Saturday, September 6, 2014

WILLFUL IGNORANCE

Political parties matters. Polls can no longer predict how a candidate will vote by what he or she says on the campaign trail as they once did. In the “old days”, politicians were beholden to the voters in their districts. This populism was so because they depended on donations to finance their campaigns. Historically, there were no rules saying this but politicians were people who could most afford to campaign. They could ride horse back from town to town, which meant they could not be working; therefore, they had to depend on their personal fortune or the generosity of supporters to survive. Although most of us never think along these lines, this resulted in a narrowly focused group of people who could be political candidates; generally, they were not in the working class. They were the rich or were in the professions; lawyers seem to lead the pack with generals following closely.

Abraham Lincoln and Andrew Jackson are classic example of “anyone can be president”, but this is true only if we overlook the fact that they were exceptions; Lincoln became a lawyer when most lawyers were rich. Jackson was a general before becoming a farmer, but nonetheless, he was a rich farmer. In addition to candidate background, many other things influence party membership. Scientists seem to think that about 33% of a person’s political affiliation is associated with his or her genes that is, “political beliefs are innate”. I believe that nurturing plays a big part. Scientists partition the nurturing and nature affiliations by studying siblings and twins; thus, bury the positive nurturing affect of genetic “like” parents. This suggests to me that genetics pays a bigger part then scientists generally think, a belief I advance on this blog site.

In addition, to this there is the fact that many people vote in an illogical way. In a sense, they vote their innate feeling or their genes, which may be a vote against their own best interest. If people do something without explanation, in my opinion, one of the first places to look is the genome. Let me give an example:

Pollsters ask people if they support affordable health care. Well over 50% of the people support that program, a remarkable figure in the face of the massive hate “Obamacare” rhetoric. It is a standard response to deplore old age poverty and support Social Security. There is some anti social security program rhetoric but it is not as massive as in the current health care question. It harkens, back to residual hate for FDR’s social upheaval of the early 1930’s, the so-called “New Deal”. In addition, there are many other government programs with overwhelming public support, including such diverse things as food stamps and the Pentagon.  Now move to the budget. Polls show everyone wants a balanced budget, not by a slim margin but tremendously. The public overwhelmingly agree that “we the people” need to pay for what they buy. We collectively hate defect spending but we all do it; house mortgage, car loans, layaway programs. In other words, we understand finance.

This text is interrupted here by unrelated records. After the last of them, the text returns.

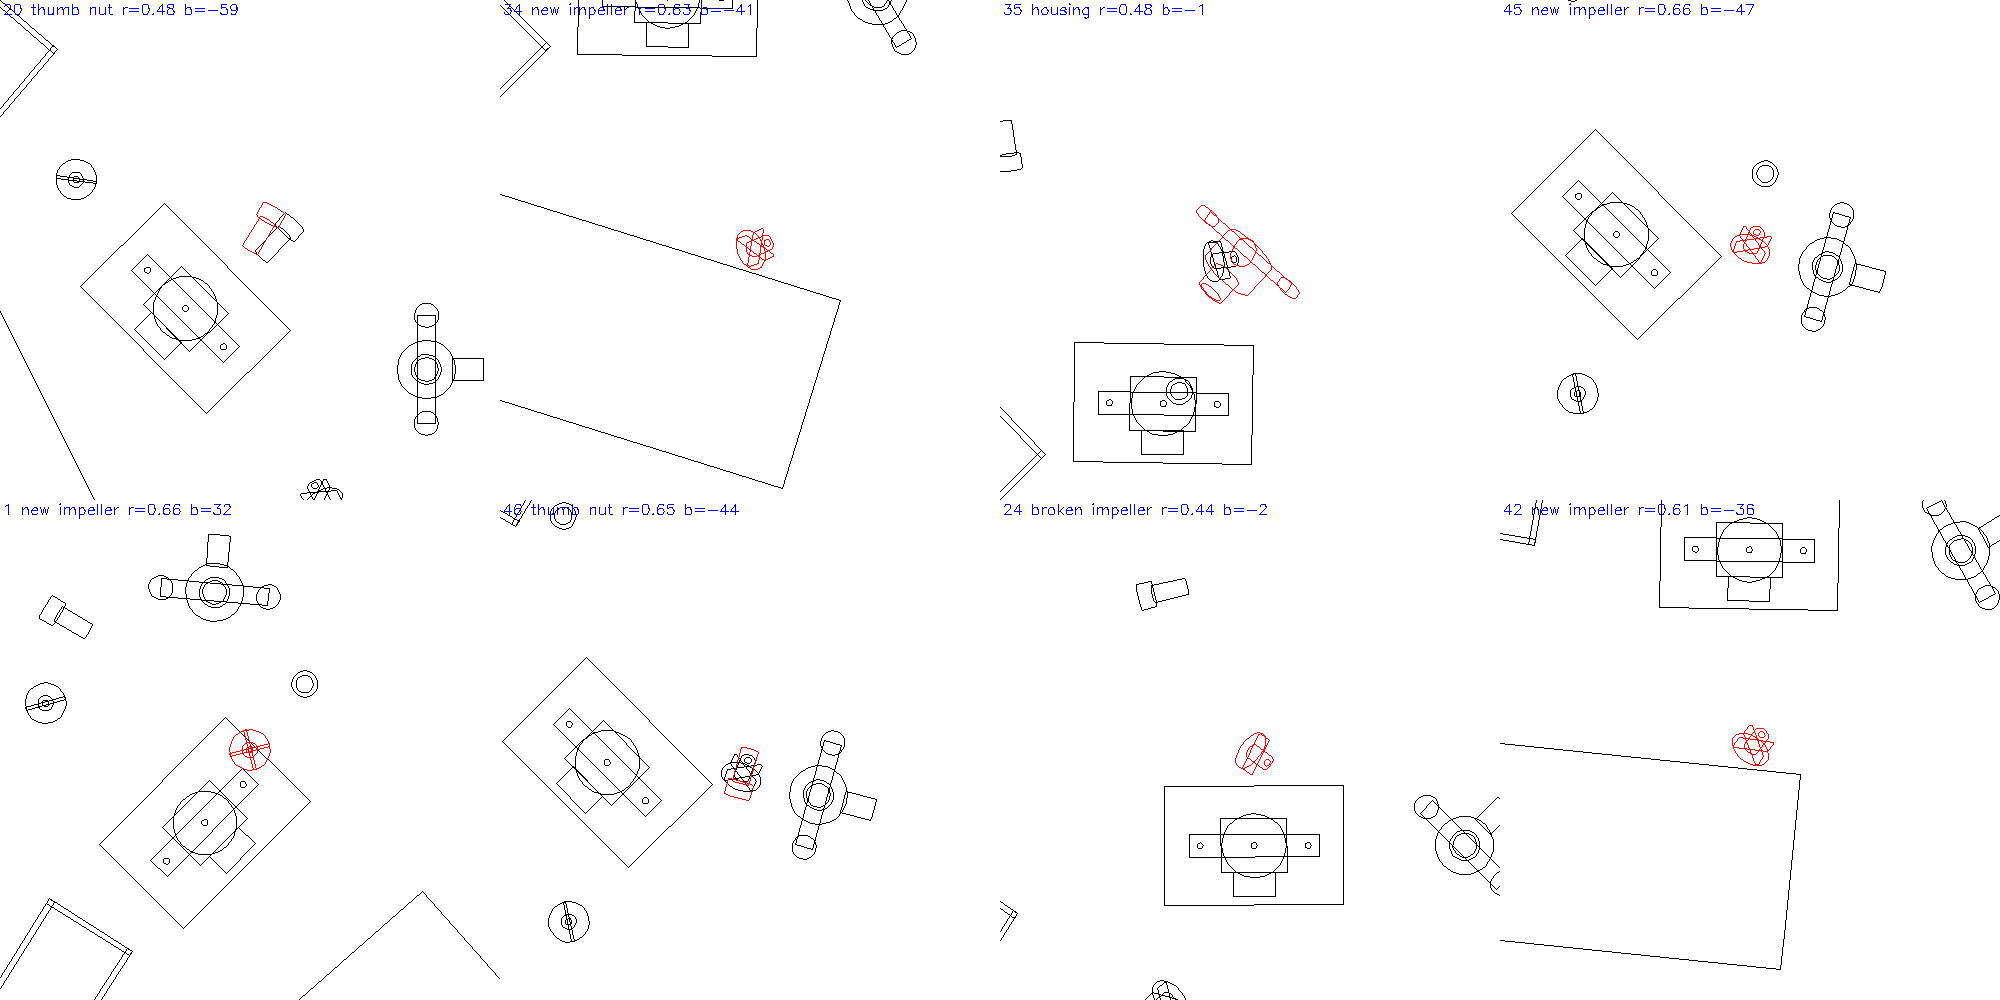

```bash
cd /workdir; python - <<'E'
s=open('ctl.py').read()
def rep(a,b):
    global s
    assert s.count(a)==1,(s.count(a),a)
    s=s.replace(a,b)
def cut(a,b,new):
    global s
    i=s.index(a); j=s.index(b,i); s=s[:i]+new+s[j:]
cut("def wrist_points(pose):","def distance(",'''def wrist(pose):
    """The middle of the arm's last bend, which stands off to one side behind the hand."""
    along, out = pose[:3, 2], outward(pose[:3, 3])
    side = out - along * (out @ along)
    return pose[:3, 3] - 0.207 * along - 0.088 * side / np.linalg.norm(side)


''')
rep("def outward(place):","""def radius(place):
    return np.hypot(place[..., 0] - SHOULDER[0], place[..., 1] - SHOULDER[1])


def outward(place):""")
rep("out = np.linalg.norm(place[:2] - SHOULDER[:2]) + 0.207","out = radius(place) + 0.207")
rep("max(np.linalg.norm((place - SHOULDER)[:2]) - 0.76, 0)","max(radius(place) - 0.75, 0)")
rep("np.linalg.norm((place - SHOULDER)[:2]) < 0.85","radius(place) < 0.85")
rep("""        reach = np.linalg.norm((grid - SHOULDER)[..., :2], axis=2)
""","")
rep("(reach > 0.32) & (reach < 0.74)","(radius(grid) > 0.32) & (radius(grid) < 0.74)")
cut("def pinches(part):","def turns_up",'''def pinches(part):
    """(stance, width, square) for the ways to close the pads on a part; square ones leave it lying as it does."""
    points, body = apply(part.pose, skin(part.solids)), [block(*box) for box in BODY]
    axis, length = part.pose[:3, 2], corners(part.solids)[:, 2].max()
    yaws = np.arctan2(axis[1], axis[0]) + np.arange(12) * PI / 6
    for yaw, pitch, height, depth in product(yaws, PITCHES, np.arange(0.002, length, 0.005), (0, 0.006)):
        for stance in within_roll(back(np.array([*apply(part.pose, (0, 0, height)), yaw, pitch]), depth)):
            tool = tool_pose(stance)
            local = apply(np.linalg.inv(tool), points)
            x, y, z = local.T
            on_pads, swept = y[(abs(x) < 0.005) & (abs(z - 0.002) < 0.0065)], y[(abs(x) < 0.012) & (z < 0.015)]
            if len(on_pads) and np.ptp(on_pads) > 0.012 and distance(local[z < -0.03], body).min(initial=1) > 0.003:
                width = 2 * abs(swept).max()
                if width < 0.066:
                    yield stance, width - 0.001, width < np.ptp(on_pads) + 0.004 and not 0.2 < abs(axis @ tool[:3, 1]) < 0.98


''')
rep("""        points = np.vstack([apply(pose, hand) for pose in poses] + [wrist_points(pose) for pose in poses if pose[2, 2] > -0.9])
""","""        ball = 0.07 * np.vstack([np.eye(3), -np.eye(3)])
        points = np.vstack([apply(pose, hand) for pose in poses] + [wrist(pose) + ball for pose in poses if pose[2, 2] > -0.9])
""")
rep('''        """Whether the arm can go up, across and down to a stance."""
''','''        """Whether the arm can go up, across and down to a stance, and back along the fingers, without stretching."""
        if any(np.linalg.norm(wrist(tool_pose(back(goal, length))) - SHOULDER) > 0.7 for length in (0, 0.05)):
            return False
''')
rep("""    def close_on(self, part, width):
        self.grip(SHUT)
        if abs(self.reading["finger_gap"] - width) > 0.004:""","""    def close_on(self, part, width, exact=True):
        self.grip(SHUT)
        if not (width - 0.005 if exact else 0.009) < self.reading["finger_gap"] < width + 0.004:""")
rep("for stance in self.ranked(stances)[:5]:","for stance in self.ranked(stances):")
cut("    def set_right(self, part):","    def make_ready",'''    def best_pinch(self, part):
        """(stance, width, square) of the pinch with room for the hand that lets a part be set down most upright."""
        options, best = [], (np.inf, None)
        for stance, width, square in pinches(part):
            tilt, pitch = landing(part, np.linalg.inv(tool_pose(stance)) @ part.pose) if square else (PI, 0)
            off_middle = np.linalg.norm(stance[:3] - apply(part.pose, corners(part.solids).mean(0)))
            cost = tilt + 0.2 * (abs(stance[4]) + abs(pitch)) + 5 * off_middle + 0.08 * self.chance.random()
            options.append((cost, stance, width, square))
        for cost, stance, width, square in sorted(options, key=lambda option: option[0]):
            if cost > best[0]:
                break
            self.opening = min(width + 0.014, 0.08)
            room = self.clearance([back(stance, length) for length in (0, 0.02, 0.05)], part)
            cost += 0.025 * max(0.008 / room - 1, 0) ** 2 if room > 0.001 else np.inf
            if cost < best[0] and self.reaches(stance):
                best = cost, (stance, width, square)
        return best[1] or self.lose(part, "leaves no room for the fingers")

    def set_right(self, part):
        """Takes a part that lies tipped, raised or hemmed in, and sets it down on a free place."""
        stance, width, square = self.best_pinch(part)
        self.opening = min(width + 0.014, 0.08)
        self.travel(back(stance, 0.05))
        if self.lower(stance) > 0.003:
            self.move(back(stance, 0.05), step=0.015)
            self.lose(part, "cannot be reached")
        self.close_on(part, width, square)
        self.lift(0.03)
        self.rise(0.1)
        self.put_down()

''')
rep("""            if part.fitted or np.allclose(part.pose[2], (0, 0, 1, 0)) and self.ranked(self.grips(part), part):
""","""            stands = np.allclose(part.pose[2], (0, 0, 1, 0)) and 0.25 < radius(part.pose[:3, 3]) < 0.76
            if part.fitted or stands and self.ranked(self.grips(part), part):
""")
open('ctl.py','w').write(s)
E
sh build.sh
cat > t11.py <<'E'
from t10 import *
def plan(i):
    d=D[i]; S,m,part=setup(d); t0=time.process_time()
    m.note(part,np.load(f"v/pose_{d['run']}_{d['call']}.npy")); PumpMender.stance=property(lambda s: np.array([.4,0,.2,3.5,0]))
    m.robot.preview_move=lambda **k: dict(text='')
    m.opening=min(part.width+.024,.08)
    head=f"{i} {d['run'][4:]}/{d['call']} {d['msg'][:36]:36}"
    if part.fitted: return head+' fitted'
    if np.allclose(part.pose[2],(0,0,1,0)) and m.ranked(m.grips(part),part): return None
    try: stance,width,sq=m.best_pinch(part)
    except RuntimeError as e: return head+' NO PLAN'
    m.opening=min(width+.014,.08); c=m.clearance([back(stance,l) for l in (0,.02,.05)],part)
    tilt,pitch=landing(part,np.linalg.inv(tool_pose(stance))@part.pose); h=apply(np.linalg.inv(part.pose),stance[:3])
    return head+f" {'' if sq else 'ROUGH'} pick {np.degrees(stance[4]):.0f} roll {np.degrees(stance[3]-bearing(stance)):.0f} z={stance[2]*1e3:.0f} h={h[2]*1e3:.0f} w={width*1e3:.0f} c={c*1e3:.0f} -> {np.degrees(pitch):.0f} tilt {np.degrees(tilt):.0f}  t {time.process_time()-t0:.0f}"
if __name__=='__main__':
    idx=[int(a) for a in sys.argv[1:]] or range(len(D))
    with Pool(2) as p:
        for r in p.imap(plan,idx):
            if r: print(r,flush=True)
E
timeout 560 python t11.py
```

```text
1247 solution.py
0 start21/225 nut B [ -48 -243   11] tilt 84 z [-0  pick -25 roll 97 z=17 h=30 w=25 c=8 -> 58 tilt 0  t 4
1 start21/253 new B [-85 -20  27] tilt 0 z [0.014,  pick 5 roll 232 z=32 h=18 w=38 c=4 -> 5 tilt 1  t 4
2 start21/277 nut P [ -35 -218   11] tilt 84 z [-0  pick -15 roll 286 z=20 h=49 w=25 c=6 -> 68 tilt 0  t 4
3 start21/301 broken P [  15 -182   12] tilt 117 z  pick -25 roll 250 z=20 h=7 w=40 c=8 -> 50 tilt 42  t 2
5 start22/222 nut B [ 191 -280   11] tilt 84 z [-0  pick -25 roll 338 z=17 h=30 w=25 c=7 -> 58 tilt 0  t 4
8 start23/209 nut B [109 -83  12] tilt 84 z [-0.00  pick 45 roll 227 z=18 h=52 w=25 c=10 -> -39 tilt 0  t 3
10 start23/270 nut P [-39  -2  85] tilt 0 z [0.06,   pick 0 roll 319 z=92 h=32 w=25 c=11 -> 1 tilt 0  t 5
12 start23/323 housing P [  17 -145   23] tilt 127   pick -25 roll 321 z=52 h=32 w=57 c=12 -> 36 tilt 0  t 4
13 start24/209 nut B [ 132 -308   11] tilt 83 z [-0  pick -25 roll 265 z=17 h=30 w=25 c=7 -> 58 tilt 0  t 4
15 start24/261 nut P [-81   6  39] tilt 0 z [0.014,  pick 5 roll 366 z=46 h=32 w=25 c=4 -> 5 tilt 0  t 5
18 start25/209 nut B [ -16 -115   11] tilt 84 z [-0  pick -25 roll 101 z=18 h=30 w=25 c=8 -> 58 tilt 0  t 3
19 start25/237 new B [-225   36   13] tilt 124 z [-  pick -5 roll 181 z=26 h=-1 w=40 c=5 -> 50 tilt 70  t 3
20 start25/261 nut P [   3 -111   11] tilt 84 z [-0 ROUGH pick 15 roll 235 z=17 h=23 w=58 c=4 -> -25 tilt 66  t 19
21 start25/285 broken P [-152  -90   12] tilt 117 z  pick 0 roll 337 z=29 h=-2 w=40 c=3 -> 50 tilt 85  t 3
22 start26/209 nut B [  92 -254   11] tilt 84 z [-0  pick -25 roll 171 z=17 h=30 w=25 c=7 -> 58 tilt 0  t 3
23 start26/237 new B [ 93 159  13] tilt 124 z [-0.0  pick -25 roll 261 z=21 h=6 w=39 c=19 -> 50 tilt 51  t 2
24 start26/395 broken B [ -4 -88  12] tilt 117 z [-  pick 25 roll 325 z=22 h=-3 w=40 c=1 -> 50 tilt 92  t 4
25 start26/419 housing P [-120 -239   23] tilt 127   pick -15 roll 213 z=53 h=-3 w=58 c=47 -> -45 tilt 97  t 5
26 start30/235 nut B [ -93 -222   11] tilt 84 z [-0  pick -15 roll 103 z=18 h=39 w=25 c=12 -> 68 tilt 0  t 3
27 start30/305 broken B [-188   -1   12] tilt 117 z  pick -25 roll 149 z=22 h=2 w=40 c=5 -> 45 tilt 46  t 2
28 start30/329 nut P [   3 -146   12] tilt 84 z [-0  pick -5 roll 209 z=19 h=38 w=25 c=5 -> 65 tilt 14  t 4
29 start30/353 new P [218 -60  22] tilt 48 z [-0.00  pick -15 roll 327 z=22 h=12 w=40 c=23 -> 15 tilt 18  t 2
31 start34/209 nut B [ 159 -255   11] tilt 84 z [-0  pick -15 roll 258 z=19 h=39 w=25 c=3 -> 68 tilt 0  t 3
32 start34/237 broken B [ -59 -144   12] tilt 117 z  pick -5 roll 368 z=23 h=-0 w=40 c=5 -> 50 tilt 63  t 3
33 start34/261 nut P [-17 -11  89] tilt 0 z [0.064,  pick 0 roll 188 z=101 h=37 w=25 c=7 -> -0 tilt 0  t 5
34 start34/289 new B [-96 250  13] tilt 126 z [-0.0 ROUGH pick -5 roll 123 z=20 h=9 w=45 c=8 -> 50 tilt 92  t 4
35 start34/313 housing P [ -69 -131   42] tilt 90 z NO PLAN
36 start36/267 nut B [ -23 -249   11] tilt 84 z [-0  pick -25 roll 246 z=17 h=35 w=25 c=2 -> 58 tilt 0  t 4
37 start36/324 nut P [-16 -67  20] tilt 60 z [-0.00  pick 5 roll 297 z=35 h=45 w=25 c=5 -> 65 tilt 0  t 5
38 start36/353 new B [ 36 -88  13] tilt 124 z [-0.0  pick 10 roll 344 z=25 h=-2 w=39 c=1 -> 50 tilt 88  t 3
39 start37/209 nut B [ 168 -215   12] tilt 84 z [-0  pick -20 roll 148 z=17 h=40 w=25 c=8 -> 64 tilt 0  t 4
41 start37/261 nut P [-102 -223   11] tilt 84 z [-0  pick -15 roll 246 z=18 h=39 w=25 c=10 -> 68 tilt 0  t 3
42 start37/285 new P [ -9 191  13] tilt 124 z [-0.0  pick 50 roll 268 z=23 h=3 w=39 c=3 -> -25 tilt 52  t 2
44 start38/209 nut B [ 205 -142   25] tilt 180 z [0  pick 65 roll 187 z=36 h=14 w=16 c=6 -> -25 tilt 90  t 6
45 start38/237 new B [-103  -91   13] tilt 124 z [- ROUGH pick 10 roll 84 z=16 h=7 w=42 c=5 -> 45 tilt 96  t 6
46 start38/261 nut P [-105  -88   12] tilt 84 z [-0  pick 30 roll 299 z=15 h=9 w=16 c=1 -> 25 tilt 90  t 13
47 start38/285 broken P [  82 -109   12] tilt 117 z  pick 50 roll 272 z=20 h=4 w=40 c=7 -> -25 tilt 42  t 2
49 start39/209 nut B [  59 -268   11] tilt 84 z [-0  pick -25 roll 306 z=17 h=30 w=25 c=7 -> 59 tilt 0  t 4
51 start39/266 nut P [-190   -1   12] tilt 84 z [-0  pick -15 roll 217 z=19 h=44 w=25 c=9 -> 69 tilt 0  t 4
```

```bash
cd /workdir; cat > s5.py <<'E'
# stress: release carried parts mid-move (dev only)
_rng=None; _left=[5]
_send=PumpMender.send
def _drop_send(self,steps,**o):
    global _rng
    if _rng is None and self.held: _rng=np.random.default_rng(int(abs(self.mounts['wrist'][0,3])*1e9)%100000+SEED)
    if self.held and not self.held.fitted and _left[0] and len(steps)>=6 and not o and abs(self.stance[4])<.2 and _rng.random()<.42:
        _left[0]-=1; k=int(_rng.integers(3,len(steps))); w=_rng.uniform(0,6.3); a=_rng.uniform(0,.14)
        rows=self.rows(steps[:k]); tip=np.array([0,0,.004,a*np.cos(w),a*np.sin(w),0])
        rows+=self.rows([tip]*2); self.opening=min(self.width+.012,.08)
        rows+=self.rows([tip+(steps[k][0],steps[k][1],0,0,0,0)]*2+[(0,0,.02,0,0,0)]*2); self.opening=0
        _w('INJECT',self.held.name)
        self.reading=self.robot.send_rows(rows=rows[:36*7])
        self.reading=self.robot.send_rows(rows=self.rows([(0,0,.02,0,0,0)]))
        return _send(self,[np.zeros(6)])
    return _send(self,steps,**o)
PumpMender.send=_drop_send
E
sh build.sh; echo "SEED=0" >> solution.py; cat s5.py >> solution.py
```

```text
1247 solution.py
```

Thus, poll results make it abundantly clear; we want the government to provide all these good things and we know we have to pay for them. It makes no sense to me that people cannot put these two things together. Frank Lutz has repeatedly shown this dichotomy of reason in focus groups, small groups of people who express opinion. The magic of focus groups is that the experimenter can select the political affiliation of the members in any one group. This is the exact opposite of polling; for example those poll results just referenced; most polltakers try to be honest and try to reach a cross-section of voter, which gives value to what they do. Focus group results are the exact opposite from polling results. When asked, regardless of political affiliation, people in focus groups overwhelmingly object to paying taxes, duties, fines, etc, which are answers in stark contrast to polling results in the sense that people want all the good things that government does for them but do not want to pay for them. This disconnect is covered up by innumerable schemes but the fact remains, we cannot have all the nice things we overwhelmingly want if we do not pay for them.

If we understand finance, how can it be that we do not want a debt yet do not want to pay taxes? The political fury around election time centers on this point with one huge caveat; Democrats want all these things and so do Republicans but neither Democrat nor Republican wants to pay for them. Listen during the campaign and you will hear political pendants say this in a hundred different ways; Democrats belong to a “tax and spend” party, Republicans claim to belong to a fiscally responsible party. It makes no sense that politicians deny the things they believe in. How can anyone, by any stretch of the imagination, living in a democracy, deny this? Nevertheless, as the poll results indicate, people vote for Republican candidates because they want all of these social programs and tell the people that they can have them without paying taxes. This is incredible but clearly falls in within the pattern predicted by Frank Lutz.


Apparently and in direct conflict with Republican campaign rhetoric, it seems that people in general think they can have expensive social programs without paying for them but so do people who know that is not reasonable; they say one thing and vote something else. Why? It makes no sense. Their votes prove this beyond reasonable doubt. What it also proves is that they vote the way they do because they want to hang on to their money—they earned it so they want to keep it. As the polls show, selfishness is innate in the great majority of all of us. It is the three billion year old “red in tooth and claw survival”; clearly, bestial survival of the fittest means survival of the ones that have the most. Call it willful ignorance if you want. As a Democrat, I believe that is carrying conservatism too far; I feel our humanization has moved us beyond that, at least some of us.